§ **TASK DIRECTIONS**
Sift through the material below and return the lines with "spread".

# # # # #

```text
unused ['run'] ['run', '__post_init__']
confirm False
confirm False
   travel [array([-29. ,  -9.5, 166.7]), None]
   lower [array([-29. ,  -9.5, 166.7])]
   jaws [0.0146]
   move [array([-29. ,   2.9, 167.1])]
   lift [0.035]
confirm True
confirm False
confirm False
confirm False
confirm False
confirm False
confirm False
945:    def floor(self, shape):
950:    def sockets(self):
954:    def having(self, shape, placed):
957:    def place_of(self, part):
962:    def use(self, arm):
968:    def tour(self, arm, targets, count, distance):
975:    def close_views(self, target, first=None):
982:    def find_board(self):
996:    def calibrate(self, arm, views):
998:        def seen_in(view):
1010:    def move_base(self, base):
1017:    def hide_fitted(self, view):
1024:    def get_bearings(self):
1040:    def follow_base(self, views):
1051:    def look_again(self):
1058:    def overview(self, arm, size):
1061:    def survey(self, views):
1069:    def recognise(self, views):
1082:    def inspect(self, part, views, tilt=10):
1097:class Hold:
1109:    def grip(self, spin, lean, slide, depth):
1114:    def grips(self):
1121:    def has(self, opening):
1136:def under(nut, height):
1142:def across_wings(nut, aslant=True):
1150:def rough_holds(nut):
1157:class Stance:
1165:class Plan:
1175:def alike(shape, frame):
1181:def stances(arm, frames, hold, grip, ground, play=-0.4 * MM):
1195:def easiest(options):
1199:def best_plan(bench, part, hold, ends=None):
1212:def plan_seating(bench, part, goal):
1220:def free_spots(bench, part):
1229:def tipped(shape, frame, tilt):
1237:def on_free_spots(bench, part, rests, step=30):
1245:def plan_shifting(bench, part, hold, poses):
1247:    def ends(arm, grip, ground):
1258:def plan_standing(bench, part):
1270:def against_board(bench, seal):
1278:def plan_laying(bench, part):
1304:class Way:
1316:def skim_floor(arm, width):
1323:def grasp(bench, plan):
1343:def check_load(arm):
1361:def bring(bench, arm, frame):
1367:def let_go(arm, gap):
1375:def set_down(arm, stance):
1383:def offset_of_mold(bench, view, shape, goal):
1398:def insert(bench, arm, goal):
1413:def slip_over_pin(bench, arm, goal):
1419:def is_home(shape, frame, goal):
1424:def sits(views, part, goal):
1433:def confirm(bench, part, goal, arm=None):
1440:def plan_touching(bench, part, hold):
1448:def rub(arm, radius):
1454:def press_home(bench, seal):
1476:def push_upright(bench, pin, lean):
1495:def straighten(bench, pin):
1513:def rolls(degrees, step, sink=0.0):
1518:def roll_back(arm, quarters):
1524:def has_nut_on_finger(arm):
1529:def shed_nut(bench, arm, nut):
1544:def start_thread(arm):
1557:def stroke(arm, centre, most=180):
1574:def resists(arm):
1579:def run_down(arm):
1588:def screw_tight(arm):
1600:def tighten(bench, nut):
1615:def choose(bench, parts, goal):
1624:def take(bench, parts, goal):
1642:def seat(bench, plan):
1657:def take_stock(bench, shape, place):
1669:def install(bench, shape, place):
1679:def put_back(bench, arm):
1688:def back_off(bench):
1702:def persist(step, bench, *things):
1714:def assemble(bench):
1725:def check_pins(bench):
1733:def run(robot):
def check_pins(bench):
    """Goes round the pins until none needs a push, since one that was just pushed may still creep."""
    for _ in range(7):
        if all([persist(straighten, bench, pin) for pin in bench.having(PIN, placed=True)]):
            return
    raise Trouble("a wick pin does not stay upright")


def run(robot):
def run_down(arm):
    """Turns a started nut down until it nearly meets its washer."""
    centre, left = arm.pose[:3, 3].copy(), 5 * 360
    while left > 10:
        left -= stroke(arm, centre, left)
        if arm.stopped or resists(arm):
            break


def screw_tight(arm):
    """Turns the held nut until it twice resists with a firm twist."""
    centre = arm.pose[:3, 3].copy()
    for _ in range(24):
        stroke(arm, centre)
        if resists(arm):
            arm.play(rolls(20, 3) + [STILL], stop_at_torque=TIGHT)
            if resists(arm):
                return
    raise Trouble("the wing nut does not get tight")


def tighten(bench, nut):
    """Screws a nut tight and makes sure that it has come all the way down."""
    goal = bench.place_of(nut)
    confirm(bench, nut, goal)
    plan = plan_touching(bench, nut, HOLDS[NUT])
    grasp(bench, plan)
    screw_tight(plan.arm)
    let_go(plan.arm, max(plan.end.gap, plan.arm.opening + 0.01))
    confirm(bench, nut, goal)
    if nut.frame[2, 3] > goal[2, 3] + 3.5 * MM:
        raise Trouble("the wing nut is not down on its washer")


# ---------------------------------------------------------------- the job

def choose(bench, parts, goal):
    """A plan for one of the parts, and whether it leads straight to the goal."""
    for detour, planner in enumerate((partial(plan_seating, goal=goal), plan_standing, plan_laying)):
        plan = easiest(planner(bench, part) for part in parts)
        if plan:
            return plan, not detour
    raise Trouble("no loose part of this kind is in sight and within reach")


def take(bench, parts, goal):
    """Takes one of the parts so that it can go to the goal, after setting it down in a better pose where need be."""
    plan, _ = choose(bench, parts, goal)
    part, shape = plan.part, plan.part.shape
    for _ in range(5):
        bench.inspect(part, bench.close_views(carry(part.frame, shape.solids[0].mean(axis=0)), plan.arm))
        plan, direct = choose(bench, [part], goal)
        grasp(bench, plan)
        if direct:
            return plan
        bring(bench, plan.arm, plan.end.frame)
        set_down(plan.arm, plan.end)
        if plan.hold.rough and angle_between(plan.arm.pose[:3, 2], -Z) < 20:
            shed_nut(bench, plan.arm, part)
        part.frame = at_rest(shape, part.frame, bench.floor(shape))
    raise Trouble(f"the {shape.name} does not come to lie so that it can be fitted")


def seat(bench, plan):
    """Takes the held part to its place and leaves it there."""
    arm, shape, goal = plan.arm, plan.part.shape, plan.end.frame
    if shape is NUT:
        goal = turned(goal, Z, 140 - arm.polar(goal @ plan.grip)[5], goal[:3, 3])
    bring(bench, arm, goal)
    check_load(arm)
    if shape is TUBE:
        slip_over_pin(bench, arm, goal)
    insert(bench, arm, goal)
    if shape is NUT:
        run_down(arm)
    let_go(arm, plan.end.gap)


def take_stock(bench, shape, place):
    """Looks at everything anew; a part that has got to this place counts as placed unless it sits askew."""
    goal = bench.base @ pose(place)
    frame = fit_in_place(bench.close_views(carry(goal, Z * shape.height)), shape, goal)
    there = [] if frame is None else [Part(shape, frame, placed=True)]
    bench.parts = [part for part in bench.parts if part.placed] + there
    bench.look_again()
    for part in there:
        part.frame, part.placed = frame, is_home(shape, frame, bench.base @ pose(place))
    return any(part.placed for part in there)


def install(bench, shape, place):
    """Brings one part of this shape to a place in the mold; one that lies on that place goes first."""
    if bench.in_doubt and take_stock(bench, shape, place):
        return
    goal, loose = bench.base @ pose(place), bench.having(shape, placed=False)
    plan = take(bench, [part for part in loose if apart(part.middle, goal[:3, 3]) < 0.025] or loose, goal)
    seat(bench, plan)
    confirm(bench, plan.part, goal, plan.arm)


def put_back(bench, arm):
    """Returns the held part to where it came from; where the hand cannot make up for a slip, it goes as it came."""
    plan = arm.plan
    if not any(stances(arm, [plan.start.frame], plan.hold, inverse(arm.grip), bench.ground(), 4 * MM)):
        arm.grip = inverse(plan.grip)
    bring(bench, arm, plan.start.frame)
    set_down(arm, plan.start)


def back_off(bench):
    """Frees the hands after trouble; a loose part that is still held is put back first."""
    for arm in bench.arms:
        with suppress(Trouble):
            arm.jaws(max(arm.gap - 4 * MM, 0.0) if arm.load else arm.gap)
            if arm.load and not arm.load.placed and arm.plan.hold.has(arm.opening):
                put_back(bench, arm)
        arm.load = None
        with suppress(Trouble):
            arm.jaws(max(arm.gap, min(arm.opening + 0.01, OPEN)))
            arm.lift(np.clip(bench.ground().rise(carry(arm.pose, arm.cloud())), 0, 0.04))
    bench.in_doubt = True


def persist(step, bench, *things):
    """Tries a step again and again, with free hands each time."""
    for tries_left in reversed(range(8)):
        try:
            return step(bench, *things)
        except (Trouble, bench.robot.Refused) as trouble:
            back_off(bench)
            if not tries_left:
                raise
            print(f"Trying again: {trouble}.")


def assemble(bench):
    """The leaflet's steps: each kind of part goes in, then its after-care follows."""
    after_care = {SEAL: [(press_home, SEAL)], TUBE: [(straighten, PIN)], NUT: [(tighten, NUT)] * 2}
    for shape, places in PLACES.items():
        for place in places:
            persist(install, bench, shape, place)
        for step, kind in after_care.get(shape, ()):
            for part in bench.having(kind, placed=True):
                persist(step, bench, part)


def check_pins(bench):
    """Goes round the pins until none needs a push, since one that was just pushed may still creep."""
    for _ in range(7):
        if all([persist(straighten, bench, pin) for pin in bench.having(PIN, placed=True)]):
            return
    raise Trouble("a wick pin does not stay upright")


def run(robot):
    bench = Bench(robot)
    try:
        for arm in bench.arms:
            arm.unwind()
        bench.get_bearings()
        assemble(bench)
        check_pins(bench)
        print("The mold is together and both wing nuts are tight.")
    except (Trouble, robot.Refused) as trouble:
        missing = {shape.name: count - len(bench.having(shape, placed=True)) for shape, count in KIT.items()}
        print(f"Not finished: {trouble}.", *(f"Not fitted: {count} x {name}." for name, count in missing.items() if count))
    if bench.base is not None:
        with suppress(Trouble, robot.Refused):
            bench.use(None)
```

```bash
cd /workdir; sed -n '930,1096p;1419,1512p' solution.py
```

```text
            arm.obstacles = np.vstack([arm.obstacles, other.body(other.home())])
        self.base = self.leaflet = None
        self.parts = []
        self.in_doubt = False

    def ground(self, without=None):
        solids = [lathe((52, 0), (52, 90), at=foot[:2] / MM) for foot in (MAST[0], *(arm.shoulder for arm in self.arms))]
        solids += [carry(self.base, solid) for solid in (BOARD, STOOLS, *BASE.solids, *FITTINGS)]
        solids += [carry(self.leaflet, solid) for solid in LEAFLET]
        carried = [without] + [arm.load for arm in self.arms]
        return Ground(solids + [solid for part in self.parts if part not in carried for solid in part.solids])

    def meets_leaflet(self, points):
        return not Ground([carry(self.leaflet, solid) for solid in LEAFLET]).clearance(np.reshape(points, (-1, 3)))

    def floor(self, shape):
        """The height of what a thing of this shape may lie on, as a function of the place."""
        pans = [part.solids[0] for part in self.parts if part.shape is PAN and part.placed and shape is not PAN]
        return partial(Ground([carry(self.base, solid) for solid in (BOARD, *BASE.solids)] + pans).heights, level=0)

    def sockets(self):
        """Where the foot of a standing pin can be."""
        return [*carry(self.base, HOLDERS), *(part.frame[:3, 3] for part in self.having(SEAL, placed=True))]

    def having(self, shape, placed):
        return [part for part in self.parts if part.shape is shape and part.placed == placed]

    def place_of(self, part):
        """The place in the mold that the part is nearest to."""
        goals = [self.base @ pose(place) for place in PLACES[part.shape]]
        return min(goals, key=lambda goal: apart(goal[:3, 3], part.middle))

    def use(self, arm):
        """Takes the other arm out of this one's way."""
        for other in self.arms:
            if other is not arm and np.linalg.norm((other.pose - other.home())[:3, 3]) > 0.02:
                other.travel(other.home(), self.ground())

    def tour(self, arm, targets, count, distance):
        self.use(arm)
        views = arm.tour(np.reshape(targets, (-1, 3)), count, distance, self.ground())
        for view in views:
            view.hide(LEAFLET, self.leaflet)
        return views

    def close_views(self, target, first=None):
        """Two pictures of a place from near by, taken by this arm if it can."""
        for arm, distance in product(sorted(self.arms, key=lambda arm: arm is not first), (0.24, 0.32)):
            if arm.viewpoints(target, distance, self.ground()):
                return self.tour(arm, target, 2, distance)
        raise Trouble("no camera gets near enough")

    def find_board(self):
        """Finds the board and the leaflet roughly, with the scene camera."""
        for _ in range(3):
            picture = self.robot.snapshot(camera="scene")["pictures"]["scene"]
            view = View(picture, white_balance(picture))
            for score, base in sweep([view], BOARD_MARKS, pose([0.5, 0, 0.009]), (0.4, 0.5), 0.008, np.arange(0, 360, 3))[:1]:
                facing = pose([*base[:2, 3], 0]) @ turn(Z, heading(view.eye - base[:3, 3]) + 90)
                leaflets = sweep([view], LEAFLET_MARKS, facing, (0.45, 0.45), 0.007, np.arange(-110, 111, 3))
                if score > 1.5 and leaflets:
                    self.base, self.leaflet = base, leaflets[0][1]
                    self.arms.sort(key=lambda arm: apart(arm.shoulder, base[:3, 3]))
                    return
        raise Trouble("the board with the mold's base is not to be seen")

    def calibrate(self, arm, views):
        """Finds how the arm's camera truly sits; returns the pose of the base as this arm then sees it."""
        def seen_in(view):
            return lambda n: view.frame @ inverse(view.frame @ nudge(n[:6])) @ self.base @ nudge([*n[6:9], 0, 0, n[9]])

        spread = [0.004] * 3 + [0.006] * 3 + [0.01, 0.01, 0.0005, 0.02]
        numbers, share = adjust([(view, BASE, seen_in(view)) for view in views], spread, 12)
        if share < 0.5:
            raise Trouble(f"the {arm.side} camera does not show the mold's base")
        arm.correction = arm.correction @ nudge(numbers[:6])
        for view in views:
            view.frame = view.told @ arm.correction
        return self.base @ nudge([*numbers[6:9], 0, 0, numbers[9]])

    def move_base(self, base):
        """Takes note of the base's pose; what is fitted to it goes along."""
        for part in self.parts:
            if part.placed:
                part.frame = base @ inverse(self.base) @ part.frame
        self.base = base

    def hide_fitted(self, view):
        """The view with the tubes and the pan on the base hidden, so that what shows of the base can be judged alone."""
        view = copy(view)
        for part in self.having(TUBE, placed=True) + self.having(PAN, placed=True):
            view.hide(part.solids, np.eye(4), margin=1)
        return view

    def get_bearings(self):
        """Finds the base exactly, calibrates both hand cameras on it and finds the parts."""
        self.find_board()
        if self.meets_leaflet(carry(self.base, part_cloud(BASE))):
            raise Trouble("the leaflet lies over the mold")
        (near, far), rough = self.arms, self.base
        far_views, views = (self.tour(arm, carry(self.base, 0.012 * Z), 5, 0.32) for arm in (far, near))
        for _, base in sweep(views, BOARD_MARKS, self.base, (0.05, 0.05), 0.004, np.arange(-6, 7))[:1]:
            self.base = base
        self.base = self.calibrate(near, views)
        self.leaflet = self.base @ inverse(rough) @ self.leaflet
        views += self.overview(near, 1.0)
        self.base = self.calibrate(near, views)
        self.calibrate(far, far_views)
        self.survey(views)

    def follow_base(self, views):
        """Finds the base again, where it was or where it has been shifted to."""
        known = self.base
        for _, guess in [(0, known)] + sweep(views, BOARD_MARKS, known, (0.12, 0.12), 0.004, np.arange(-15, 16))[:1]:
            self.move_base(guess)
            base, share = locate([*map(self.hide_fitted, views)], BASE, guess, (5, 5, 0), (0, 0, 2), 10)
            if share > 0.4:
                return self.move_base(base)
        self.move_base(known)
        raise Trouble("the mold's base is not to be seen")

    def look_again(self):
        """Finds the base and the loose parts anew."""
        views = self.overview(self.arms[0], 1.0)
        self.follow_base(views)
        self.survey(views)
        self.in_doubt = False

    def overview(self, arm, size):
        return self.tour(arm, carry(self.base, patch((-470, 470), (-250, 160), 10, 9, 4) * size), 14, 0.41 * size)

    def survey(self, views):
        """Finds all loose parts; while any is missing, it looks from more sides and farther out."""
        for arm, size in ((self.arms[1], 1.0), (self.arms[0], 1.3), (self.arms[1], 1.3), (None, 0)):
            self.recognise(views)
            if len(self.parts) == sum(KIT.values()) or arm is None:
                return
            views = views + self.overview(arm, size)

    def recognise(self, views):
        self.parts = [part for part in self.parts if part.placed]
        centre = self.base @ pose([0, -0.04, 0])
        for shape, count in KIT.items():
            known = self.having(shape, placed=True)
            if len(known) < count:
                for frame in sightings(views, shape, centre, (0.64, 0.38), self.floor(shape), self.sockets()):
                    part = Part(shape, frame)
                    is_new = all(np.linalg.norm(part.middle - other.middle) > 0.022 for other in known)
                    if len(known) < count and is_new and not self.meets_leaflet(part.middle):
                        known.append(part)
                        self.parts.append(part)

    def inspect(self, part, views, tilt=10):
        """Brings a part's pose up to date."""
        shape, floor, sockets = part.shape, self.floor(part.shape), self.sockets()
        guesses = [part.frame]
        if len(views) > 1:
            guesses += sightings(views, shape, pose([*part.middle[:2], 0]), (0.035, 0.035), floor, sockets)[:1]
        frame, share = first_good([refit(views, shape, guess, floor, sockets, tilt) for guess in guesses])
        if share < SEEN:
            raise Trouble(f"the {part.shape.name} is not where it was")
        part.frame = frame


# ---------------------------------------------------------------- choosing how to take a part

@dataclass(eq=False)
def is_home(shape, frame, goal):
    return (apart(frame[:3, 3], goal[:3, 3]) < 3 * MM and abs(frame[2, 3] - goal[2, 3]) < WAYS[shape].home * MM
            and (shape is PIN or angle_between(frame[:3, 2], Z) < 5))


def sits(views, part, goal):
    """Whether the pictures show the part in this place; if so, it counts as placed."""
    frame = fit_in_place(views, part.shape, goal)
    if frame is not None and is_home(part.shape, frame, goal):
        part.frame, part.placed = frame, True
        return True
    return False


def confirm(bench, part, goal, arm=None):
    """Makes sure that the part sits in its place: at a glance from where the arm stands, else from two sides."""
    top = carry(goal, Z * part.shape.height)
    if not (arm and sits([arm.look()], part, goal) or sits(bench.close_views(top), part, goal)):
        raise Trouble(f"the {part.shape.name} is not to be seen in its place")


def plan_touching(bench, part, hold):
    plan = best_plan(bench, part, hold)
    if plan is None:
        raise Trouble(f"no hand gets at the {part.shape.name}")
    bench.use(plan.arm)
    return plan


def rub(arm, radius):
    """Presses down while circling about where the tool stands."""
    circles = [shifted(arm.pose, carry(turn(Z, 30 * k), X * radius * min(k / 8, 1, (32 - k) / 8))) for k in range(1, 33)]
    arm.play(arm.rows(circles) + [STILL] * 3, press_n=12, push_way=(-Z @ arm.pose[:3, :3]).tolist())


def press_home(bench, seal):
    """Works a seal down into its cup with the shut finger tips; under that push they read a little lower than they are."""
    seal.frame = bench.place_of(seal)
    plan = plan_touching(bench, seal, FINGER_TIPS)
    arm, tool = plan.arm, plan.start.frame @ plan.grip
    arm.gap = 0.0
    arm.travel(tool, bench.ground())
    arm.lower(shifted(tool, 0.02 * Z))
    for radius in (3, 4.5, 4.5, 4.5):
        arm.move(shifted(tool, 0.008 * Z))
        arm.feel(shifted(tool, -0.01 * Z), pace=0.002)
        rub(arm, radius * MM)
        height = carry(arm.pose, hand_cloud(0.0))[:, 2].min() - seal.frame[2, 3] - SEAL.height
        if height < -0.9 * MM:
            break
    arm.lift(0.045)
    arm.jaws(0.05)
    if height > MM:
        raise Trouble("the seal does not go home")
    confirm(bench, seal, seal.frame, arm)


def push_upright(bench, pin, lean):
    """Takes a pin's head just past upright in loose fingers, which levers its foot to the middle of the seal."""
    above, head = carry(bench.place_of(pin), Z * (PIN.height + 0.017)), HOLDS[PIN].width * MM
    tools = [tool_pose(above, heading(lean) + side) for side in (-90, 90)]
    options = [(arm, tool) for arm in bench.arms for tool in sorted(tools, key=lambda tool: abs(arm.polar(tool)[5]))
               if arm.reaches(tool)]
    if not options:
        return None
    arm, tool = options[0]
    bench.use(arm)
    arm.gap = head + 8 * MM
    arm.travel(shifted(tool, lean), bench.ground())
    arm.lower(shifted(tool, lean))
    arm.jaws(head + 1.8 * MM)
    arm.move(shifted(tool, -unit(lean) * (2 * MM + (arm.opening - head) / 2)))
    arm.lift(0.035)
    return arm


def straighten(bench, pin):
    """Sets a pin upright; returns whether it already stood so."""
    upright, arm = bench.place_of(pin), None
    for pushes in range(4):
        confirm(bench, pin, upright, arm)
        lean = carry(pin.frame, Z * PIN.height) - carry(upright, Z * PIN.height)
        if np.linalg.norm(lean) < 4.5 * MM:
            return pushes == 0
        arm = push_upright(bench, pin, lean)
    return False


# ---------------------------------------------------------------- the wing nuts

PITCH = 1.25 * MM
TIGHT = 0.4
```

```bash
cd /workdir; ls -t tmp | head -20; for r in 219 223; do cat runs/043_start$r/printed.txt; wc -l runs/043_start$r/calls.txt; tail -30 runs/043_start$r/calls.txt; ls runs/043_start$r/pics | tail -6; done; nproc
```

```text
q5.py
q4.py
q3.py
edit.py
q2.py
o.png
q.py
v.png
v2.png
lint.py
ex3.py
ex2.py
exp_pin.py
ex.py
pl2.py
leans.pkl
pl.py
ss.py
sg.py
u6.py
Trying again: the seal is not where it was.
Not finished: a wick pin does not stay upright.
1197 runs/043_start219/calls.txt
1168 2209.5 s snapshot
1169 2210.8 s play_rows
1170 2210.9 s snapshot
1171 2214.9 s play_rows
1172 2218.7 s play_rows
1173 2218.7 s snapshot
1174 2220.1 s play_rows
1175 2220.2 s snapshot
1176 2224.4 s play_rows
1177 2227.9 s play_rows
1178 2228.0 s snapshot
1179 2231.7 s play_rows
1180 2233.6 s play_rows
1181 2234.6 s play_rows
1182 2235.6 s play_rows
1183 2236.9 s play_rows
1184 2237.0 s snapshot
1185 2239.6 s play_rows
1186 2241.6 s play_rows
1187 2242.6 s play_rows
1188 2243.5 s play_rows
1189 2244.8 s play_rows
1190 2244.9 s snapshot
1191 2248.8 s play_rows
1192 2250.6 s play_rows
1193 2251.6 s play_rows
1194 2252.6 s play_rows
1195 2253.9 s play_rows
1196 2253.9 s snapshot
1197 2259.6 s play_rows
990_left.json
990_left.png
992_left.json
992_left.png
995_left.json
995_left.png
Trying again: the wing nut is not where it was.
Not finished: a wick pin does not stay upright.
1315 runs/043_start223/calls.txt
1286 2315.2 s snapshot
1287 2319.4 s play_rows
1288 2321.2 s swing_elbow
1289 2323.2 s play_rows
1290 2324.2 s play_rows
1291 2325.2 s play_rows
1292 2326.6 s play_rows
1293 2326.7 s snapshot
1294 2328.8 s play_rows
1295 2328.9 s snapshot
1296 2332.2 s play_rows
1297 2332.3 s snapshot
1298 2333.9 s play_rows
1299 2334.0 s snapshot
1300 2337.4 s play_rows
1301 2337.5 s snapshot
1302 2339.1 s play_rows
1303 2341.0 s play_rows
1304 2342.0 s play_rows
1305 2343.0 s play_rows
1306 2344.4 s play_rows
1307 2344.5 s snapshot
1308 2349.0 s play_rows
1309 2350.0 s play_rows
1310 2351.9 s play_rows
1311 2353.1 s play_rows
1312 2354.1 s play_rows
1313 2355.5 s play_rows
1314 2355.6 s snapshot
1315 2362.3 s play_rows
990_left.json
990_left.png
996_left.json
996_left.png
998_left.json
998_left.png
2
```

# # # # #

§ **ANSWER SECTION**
        spread = [0.004] * 3 + [0.006] * 3 + [0.01, 0.01, 0.0005, 0.02]
        numbers, share = adjust([(view, BASE, seen_in(view)) for view in views], spread, 12)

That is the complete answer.